| TERRY HAMBlIN |
The problem with these new prognostic tests
is that they are new. They have been developed in research laboratories
and are still only being used in a relatively few labs. Most lab tests
are subject to external quality assurance. This means that wherever you
go in the world you get the same answer. The new prognostic tests are
not controlled in this way.
Flow cytometry
This is a method of determining whether an antibody reacts with a cell.
You can do this down the microscope, but if you do you can only count a
few hundred cells. The flow cytometer is a machine that does the same
thing, but counts tens of thousands of cells, so it is much more
accurate. Most routine labs now have a flow cytometer - there are quite
cheap bench top machines, and the methods have become standardised. The
main use of flow cytometry in CLL is to ensure the diagnosis. CLL cells
should be CD5+, CD19+, CD23+, and have weak surface immunoglobulin and
weak or negative CD79b. They are mostly FMC7 negative too, and CD20 is
usually quite weak. There are a number of other B-cell lymphomas that
sometimes resemble CLL, but flow cytometry for these is different and
therefore you can be sure that you are dealing with CLL and not an
impostor.
Recently labs have been testing for CD38. This tells something about
prognosis. The problem is that CD38 is also on T cells, so you have to
be sure that you are looking at the right population (B-cells not
T-cells), and when it was introduced even quite expert research labs
made a hash of it.
The reason that CD38 was thought to be useful was that it seemed to give
the same results as whether or not there were somatic mutations in the
immunoglobulin genes. Our lab had discovered that those patients without
mutations had a much shorter survival (about 8 years) than those with
mutations (about 25 years). The New York group came to the same
conclusion as us and showed that unmutated cases were CD38 positive.

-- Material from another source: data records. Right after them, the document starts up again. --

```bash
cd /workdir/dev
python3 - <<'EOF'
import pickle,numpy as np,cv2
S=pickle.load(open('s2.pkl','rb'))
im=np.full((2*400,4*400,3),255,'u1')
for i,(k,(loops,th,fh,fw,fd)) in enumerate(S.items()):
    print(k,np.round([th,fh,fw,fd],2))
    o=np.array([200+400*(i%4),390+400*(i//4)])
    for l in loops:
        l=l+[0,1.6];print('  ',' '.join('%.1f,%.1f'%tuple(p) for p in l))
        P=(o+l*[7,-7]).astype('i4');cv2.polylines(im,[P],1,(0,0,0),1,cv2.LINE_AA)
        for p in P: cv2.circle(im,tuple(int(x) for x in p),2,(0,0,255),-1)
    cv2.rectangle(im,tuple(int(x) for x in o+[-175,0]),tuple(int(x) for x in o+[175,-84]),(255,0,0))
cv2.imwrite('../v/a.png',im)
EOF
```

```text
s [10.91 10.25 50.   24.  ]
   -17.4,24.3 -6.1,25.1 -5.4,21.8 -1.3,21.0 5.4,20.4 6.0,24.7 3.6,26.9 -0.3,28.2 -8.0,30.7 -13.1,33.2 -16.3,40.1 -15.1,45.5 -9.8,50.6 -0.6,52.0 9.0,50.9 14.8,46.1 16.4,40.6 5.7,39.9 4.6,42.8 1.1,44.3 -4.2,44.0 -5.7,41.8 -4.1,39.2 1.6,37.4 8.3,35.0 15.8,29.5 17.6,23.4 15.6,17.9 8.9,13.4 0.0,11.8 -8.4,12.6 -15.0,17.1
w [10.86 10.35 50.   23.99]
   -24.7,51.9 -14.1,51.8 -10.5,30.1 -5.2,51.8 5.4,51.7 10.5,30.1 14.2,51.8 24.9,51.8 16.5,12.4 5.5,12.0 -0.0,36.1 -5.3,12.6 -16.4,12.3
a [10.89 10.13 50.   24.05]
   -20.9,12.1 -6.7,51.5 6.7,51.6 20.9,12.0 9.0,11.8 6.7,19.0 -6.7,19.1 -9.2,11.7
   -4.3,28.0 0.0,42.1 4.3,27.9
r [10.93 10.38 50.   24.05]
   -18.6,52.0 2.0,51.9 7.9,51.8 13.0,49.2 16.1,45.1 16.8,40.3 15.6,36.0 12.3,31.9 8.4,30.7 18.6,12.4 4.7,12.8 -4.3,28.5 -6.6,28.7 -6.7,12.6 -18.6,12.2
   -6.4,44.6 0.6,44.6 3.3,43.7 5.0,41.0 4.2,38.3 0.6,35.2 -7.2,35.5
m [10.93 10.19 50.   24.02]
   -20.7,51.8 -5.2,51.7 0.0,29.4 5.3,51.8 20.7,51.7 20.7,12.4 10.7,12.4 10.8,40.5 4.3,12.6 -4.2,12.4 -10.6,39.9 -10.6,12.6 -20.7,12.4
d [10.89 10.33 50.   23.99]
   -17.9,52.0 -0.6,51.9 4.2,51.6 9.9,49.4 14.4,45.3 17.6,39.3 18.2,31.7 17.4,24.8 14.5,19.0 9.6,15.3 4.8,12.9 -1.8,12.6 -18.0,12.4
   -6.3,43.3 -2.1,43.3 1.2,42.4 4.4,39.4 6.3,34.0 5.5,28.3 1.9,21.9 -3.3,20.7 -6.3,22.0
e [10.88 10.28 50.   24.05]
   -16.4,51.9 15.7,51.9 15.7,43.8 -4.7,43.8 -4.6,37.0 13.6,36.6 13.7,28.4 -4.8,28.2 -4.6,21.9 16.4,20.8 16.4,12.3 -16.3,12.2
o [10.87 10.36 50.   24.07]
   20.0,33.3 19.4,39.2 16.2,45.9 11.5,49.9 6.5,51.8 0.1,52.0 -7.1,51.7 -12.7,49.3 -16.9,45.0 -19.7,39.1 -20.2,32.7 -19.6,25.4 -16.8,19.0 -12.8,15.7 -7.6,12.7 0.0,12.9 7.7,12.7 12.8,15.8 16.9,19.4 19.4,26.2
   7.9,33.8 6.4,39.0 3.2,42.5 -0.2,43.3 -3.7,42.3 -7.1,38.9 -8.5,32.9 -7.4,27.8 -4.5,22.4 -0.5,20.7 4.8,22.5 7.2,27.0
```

Since somatic mutations is a hard to do test and very time consuming, it
was thought that CD38 could be a substitute. Unfortunately, this turned
out not to be true. We showed that the tests give different results in
30% of cases and in 25% of cases the level of CD38 changes during the
course of the disease.
It was because we were searching for another surrogate that ZAP-70
turned up. After we had suggested there might be 2 types of CLL,
scientists at the NIH in Maryland examined the 2 types to see which
genes were switched on and which were switched off. They did this using
a chip for microarrays. They found that the two types differed by about
240 genes, and the gene that most completely separated them was ZAP-70.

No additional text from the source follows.